The varied programme confirms that Dvořák and Martinů should be better known than they are in the West for their art songs. The problem is that they set poems in Czech, a language that few music lovers understand in the German- and French-speaking countries. We have the same problems with Scandinavian songs. Dvořák’s songs are better-known, since some of them have become known in German translations. The songs of Martinů are overshadowed by his enormous production of largescale works: 15 operas, 14 ballets, six symphonies, around forty concertos for various instruments, and a multitude of chamber music works, including seven numbered string quartets. I had forgotten that he was a very gifted melodist. Returning now to the Songs on One Page after more than twenty years was a pleasant surprise. They were written in 1943 in the US, where he had settled two years earlier, after having spent almost two decades in Paris. They are mostly brief songs, based on Moravian folk poetry. Some of them are quick and lively with a humorous touch, others are charming love songs, like Rosemary (track 14), and The Virgin Mary’s Dream is a beautiful prayer. The orchestral accompaniments were written  by Jiří Teml as recently as 1977. 

The much earlier cycle Nipponari was composed in 1912 by a 22-year-old Martinů, inspired by the passion for everything Japanese that suffused some cultural European circles, mainly in France, at the beginning of the previous century. The texts are surprisingly lugubrious, considering the tender age of the composer, but they are to a certain extent mitigated by the beautiful melodies, Japanese influenced, and the magical instrumentation for chamber orchestra. This is Martinů’s original version, and time and again one marvels at the ravishing combination of sounds that the vocal line is embedded in. With the pure tones of Magdalena Kožená’s beautiful mezzo-soprano they create a sound world that is unique. I had to go back to the songs at once, having finished my first listening session, and the spell was still there. I do urge readers to give The Blue Hour (track 1) a listen, and I’m sure they will be as seduced as I was.

Martinů was very influenced by the folk music of his Slovak lineage – and so was also Antonin Dvořák. Even the works he wrote during his sojourn in the US in the 1890s  are imbued with reminiscences of his homeland.  On that early  disc mentioned above, Magdalena Kožená sang his Písně milostné, Op. 83 (Love Songs) – published in 1889 and regarded as some of his best. But the disc also included Four Songs Op. 2, which, in spite of the low opus number, are roughly contemporaneous. Two of those are included here (tracks 20 and 21), together with five of the twelve Evening Songs, probably composed in 1876. Dvořák’s songs are simple in structure, like folksongs, but the melodies go directly to the listener’s heart – at least, they do to mine. Kožená’s golden tones and her feeling make them glow and feel like balm for the soul. 

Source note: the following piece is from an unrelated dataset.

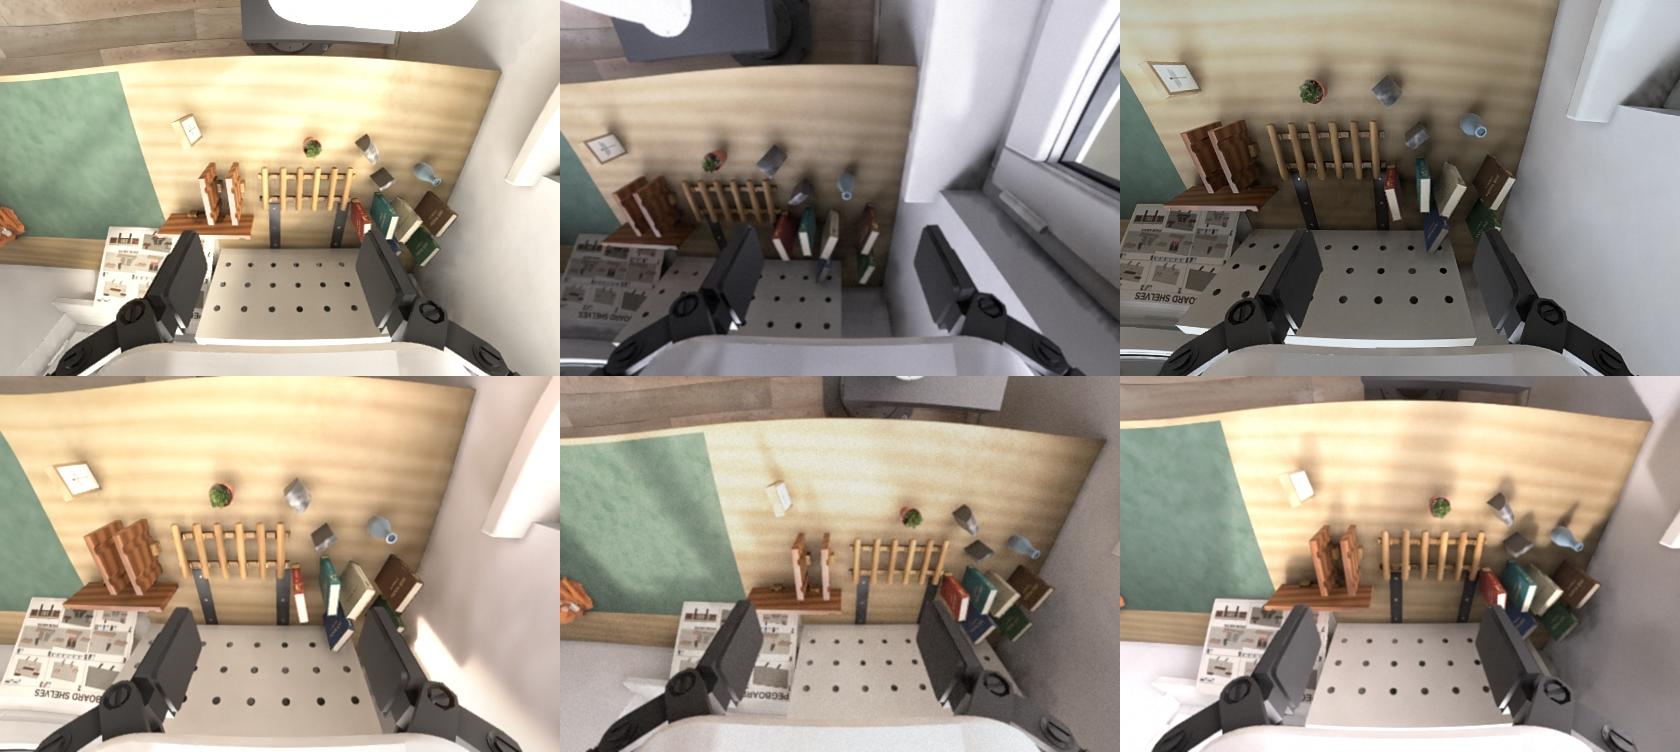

The remaining songs by Hans Krása and Gideon Klein, are quite different. Both composers were victims of the Nazi’s Holocaust during WW2. Krása, who became a central figure in the music life of Prague during the interwar years, studied with Zemlinsky and Roussel, and debuted with the Four Orchestral Songs, recorded here, in 1920. They are settings of nonsense verses by Christian Morgenstern. They are rather pungent and ironic and the last one depicts a future world without hope. Even more depressive is Gideon Klein’s Lullaby, written during his imprisonment in Terezin, and miraculously his manuscripts survived. The Hebrew text tells about the mother who comforts her little son. The first verse says: 

Lie down, my son, lie down restfully
do no cry bitterly
your mother is sitting next to you
guarding against any evil.

But she knows that there is no longer any hope. It is a cruel but very gripping song, and Magdalena Kožená sings it with great warmth. 

With excellent accompaniment by the Czech Philharmonic under Sir Simon Rattle this is a valuable sequel to the recent disc with folk songs (review ~ review).